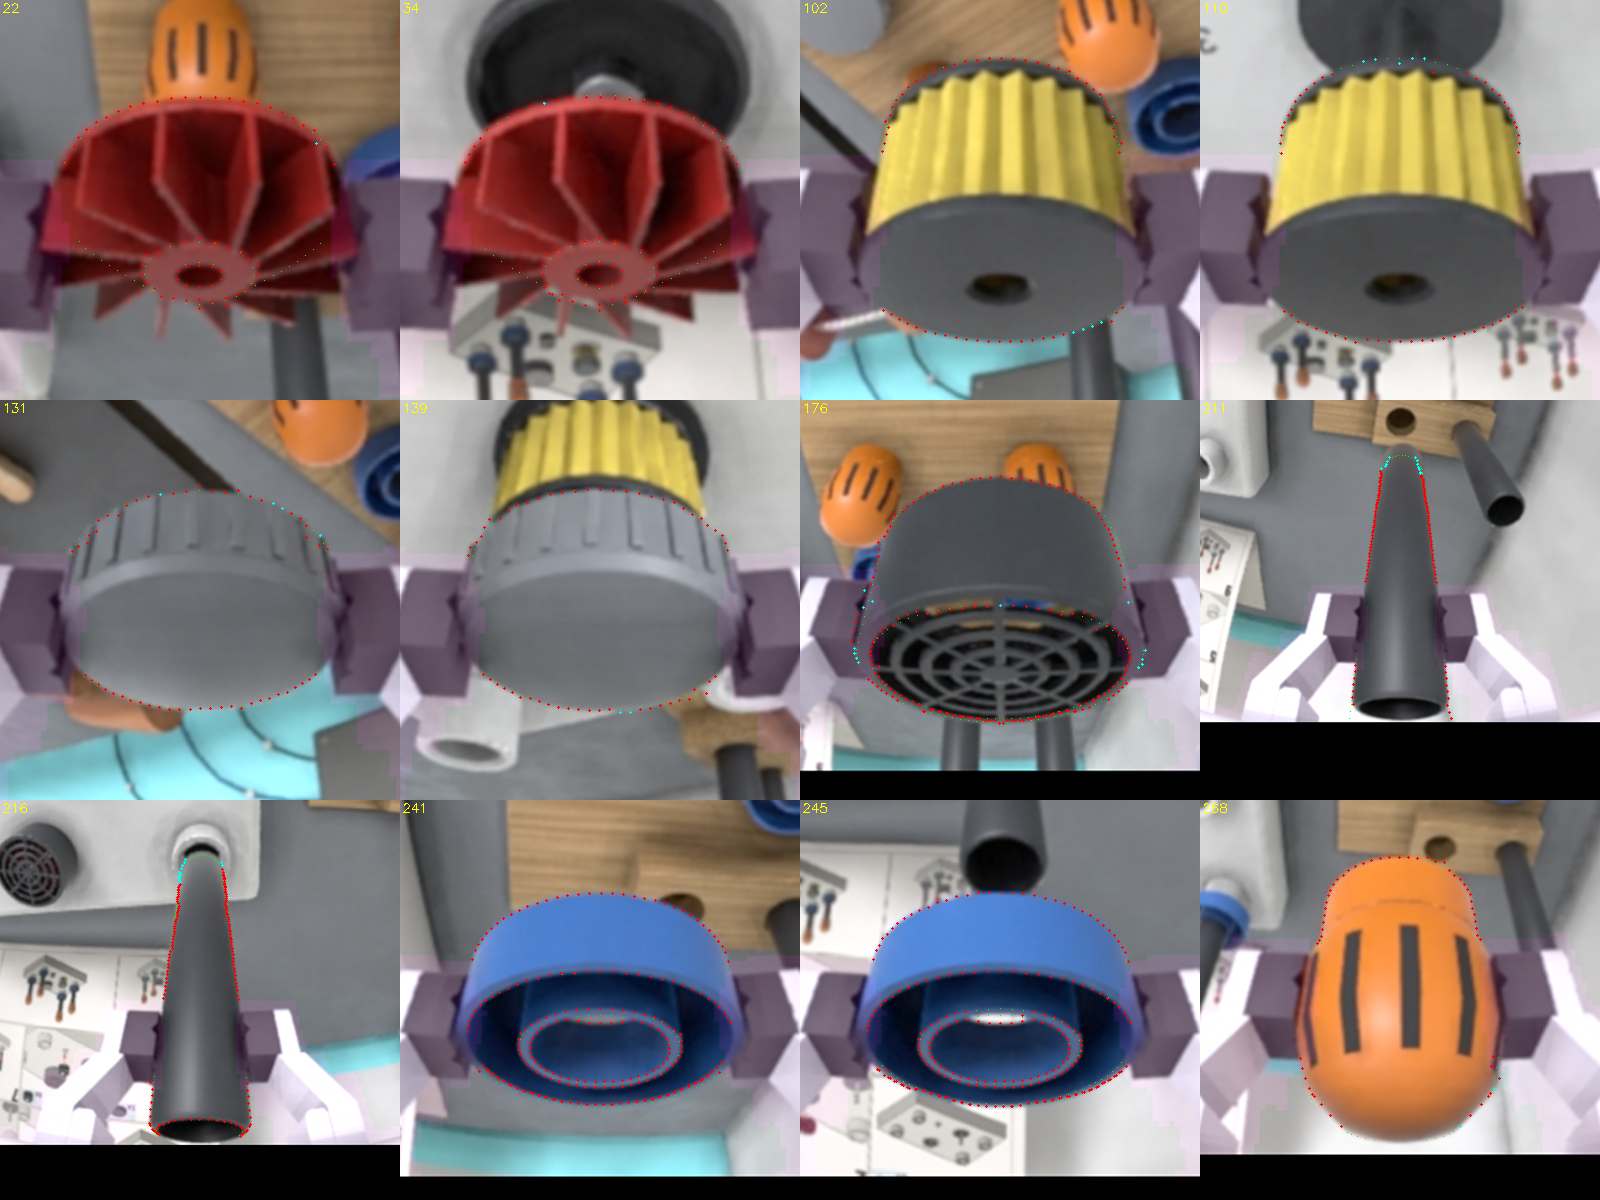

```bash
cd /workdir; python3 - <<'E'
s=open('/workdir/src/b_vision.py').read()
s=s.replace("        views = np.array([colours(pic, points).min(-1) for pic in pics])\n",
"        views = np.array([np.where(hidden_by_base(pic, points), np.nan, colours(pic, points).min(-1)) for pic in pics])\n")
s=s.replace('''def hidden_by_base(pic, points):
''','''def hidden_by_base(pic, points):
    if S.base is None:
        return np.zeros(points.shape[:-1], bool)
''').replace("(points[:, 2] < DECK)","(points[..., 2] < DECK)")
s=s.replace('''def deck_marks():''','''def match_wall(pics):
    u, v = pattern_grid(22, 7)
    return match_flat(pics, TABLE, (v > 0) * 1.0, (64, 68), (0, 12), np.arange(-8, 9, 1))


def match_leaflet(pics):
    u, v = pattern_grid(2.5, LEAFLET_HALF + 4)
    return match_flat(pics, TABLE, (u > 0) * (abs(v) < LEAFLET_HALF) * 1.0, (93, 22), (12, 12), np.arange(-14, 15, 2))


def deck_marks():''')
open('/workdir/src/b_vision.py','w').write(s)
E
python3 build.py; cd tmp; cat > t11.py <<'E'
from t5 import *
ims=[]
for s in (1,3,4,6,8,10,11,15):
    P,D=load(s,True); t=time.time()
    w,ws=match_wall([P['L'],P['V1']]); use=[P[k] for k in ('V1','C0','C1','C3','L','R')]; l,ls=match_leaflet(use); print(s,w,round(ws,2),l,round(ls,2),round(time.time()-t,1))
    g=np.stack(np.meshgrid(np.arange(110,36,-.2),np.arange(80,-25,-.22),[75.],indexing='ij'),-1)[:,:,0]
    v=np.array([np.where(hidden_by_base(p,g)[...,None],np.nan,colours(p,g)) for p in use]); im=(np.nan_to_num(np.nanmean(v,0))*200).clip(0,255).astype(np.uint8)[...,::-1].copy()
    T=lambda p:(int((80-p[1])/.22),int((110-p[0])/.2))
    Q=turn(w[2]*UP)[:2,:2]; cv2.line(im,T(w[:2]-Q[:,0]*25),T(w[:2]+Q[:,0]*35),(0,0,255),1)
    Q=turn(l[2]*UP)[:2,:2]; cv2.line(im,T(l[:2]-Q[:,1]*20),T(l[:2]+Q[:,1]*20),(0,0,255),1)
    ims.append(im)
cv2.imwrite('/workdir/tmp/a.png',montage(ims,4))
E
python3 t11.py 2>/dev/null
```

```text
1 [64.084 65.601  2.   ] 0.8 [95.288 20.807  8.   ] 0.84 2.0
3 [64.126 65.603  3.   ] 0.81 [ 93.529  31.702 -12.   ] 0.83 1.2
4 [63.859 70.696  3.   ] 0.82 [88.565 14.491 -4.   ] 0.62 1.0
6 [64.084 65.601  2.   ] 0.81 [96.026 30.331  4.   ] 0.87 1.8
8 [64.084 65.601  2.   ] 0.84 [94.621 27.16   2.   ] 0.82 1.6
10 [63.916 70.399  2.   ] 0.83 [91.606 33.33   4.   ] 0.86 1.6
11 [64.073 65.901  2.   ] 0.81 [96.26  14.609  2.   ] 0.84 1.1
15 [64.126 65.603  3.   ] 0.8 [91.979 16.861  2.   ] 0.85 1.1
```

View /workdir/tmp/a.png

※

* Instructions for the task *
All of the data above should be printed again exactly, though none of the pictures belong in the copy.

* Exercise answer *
```bash
cd /workdir; python3 - <<'E'
s=open('/workdir/src/b_vision.py').read()
s=s.replace("        views = np.array([colours(pic, points).min(-1) for pic in pics])\n",
"        views = np.array([np.where(hidden_by_base(pic, points), np.nan, colours(pic, points).min(-1)) for pic in pics])\n")
s=s.replace('''def hidden_by_base(pic, points):
''','''def hidden_by_base(pic, points):
    if S.base is None:
        return np.zeros(points.shape[:-1], bool)
''').replace("(points[:, 2] < DECK)","(points[..., 2] < DECK)")
s=s.replace('''def deck_marks():''','''def match_wall(pics):
    u, v = pattern_grid(22, 7)
    return match_flat(pics, TABLE, (v > 0) * 1.0, (64, 68), (0, 12), np.arange(-8, 9, 1))


def match_leaflet(pics):
    u, v = pattern_grid(2.5, LEAFLET_HALF + 4)
    return match_flat(pics, TABLE, (u > 0) * (abs(v) < LEAFLET_HALF) * 1.0, (93, 22), (12, 12), np.arange(-14, 15, 2))


def deck_marks():''')
open('/workdir/src/b_vision.py','w').write(s)
E
python3 build.py; cd tmp; cat > t11.py <<'E'
from t5 import *
ims=[]
for s in (1,3,4,6,8,10,11,15):
    P,D=load(s,True); t=time.time()
    w,ws=match_wall([P['L'],P['V1']]); use=[P[k] for k in ('V1','C0','C1','C3','L','R')]; l,ls=match_leaflet(use); print(s,w,round(ws,2),l,round(ls,2),round(time.time()-t,1))
    g=np.stack(np.meshgrid(np.arange(110,36,-.2),np.arange(80,-25,-.22),[75.],indexing='ij'),-1)[:,:,0]
    v=np.array([np.where(hidden_by_base(p,g)[...,None],np.nan,colours(p,g)) for p in use]); im=(np.nan_to_num(np.nanmean(v,0))*200).clip(0,255).astype(np.uint8)[...,::-1].copy()
    T=lambda p:(int((80-p[1])/.22),int((110-p[0])/.2))
    Q=turn(w[2]*UP)[:2,:2]; cv2.line(im,T(w[:2]-Q[:,0]*25),T(w[:2]+Q[:,0]*35),(0,0,255),1)
    Q=turn(l[2]*UP)[:2,:2]; cv2.line(im,T(l[:2]-Q[:,1]*20),T(l[:2]+Q[:,1]*20),(0,0,255),1)
    ims.append(im)
cv2.imwrite('/workdir/tmp/a.png',montage(ims,4))
E
python3 t11.py 2>/dev/null
```

```text
1 [64.084 65.601  2.   ] 0.8 [95.288 20.807  8.   ] 0.84 2.0
3 [64.126 65.603  3.   ] 0.81 [ 93.529  31.702 -12.   ] 0.83 1.2
4 [63.859 70.696  3.   ] 0.82 [88.565 14.491 -4.   ] 0.62 1.0
6 [64.084 65.601  2.   ] 0.81 [96.026 30.331  4.   ] 0.87 1.8
8 [64.084 65.601  2.   ] 0.84 [94.621 27.16   2.   ] 0.82 1.6
10 [63.916 70.399  2.   ] 0.83 [91.606 33.33   4.   ] 0.86 1.6
11 [64.073 65.901  2.   ] 0.81 [96.26  14.609  2.   ] 0.84 1.1
15 [64.126 65.603  3.   ] 0.8 [91.979 16.861  2.   ] 0.85 1.1
```

View /workdir/tmp/a.png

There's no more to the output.